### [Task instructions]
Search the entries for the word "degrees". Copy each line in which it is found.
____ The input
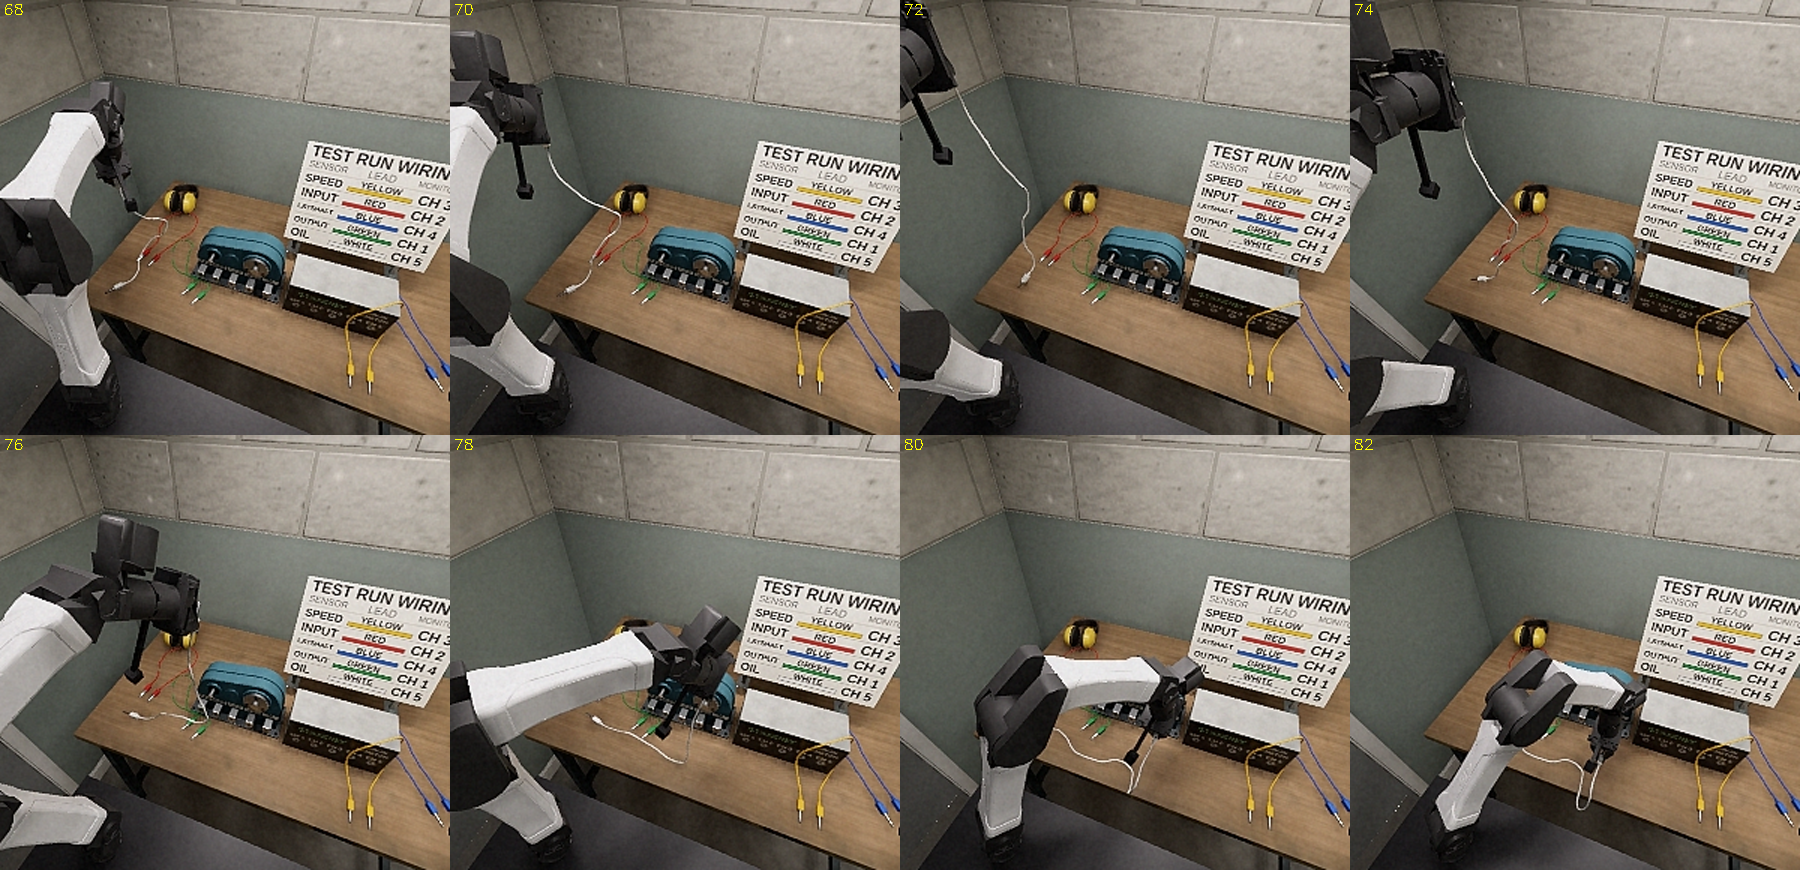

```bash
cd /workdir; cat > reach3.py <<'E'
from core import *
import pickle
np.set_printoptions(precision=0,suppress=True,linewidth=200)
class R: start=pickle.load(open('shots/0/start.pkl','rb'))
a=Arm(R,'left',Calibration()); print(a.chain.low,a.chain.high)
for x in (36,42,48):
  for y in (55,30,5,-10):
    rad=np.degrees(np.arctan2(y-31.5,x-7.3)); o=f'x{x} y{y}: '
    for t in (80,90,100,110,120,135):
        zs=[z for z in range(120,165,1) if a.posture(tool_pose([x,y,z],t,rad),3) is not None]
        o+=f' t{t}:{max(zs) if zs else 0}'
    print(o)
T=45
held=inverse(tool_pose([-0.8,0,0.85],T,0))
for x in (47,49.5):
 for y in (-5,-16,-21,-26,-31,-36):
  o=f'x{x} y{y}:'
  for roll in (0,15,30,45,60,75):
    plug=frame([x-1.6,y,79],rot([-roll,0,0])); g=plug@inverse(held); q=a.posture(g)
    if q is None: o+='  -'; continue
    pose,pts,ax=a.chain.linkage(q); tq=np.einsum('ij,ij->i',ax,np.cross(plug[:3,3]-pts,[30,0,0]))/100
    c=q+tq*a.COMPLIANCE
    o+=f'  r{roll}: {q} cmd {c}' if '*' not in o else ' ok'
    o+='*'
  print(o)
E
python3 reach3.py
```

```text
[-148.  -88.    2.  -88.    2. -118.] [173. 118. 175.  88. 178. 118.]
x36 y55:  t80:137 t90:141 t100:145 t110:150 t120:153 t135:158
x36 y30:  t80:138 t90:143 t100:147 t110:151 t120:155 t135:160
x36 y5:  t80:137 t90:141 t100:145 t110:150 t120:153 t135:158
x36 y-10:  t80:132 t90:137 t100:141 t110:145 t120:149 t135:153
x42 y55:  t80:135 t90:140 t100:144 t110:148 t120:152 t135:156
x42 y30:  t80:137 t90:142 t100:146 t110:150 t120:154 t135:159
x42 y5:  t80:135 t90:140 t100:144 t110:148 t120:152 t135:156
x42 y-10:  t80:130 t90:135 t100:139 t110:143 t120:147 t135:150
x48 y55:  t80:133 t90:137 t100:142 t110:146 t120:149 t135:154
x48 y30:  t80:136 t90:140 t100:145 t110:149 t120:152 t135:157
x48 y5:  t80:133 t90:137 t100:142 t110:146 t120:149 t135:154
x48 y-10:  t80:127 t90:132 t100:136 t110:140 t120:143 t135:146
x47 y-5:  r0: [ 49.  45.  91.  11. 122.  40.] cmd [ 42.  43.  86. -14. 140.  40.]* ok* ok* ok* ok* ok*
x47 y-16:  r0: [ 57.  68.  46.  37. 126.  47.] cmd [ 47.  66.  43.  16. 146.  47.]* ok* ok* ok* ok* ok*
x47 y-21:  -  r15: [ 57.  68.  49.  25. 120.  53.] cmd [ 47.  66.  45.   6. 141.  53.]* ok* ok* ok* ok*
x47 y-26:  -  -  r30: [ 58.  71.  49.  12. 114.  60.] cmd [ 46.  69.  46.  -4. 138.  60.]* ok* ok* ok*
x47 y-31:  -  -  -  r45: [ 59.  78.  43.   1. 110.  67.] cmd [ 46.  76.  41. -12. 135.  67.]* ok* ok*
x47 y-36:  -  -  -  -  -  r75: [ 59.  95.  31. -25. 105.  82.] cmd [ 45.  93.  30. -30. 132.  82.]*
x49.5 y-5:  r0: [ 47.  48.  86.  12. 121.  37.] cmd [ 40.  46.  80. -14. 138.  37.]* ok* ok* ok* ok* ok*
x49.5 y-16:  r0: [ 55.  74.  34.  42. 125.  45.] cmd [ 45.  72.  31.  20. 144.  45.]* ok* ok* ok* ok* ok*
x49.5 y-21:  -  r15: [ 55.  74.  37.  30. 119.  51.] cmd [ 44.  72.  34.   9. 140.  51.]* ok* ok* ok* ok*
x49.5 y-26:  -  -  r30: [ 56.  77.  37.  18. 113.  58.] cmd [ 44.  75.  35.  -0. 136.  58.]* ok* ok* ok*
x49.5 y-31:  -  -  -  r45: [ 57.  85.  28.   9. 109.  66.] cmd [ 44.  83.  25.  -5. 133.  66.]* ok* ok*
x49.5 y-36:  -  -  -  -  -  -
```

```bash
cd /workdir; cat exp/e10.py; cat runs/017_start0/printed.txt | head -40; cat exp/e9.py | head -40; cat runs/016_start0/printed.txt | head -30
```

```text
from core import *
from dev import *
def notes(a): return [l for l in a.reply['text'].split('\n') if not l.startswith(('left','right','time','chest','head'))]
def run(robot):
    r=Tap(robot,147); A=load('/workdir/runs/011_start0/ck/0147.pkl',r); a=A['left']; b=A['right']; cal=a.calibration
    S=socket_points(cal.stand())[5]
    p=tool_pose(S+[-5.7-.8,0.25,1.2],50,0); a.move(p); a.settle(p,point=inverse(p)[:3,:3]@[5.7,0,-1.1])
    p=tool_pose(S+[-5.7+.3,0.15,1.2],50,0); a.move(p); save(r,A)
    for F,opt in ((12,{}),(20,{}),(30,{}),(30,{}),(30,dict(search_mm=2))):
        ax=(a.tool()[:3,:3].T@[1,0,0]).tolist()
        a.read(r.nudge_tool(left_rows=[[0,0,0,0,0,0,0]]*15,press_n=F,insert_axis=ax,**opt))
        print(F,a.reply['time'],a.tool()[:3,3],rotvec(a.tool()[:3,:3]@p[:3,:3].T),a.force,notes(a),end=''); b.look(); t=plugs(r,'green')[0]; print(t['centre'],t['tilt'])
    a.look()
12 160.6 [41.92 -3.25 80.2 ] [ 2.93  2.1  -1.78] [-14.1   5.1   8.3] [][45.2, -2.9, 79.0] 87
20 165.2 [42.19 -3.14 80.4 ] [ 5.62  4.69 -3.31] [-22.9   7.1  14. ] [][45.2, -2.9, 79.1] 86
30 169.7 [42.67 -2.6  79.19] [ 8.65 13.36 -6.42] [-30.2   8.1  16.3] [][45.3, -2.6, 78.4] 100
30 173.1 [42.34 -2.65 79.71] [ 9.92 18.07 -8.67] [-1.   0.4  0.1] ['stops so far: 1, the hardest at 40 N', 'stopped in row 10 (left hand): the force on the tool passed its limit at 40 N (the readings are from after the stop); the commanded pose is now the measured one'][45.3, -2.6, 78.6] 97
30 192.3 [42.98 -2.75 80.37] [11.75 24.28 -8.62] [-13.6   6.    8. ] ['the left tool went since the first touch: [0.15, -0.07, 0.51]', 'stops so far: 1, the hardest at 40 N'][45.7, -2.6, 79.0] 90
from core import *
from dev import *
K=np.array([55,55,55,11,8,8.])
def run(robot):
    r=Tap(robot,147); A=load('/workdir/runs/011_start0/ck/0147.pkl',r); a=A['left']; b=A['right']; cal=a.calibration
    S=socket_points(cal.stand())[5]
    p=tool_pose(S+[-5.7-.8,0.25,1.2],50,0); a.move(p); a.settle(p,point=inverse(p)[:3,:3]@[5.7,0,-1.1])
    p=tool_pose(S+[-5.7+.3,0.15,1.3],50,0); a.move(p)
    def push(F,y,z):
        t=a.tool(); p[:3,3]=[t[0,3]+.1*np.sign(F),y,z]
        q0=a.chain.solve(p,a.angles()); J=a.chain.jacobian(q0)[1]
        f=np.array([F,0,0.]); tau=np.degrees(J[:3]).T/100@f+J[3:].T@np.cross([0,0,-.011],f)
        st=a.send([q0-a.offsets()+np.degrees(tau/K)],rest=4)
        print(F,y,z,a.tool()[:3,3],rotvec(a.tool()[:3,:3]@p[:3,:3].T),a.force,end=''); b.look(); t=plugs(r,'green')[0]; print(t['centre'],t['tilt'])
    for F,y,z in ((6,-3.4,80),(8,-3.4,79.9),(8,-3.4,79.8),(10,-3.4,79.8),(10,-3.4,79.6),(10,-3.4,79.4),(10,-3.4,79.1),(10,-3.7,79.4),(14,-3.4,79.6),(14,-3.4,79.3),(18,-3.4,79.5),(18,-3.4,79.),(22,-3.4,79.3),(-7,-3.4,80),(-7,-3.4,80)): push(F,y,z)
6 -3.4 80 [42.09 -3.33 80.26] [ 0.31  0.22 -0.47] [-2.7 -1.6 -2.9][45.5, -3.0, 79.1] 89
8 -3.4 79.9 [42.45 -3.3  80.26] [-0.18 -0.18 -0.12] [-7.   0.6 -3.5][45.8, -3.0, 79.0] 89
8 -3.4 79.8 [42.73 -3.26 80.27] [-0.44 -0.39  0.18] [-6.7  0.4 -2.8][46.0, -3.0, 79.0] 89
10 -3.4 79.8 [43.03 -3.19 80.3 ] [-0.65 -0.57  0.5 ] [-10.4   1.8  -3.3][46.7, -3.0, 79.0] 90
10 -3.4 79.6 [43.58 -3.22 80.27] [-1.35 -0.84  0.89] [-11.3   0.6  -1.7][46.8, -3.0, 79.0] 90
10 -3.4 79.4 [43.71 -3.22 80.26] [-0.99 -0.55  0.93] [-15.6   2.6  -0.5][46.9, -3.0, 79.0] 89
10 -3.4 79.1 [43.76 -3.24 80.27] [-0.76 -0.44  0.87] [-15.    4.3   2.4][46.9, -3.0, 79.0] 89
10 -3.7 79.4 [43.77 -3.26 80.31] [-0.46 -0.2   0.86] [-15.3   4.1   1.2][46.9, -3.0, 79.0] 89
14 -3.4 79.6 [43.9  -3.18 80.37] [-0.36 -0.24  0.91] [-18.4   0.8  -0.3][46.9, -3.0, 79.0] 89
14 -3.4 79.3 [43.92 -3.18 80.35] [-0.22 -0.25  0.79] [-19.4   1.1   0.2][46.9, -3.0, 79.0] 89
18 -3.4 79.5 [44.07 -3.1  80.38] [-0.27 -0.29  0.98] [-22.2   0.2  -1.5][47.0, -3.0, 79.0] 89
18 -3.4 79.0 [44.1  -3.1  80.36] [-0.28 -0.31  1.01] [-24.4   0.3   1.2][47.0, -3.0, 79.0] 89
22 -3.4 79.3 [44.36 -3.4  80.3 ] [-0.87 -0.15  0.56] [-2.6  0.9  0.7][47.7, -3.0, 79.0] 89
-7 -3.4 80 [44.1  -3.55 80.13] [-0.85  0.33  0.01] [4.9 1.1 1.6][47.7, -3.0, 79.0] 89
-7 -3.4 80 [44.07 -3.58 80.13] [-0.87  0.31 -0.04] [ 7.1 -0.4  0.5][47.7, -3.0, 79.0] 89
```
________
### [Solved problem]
    rad=np.degrees(np.arctan2(y-31.5,x-7.3)); o=f'x{x} y{y}: '
        f=np.array([F,0,0.]); tau=np.degrees(J[:3]).T/100@f+J[3:].T@np.cross([0,0,-.011],f)
        st=a.send([q0-a.offsets()+np.degrees(tau/K)],rest=4)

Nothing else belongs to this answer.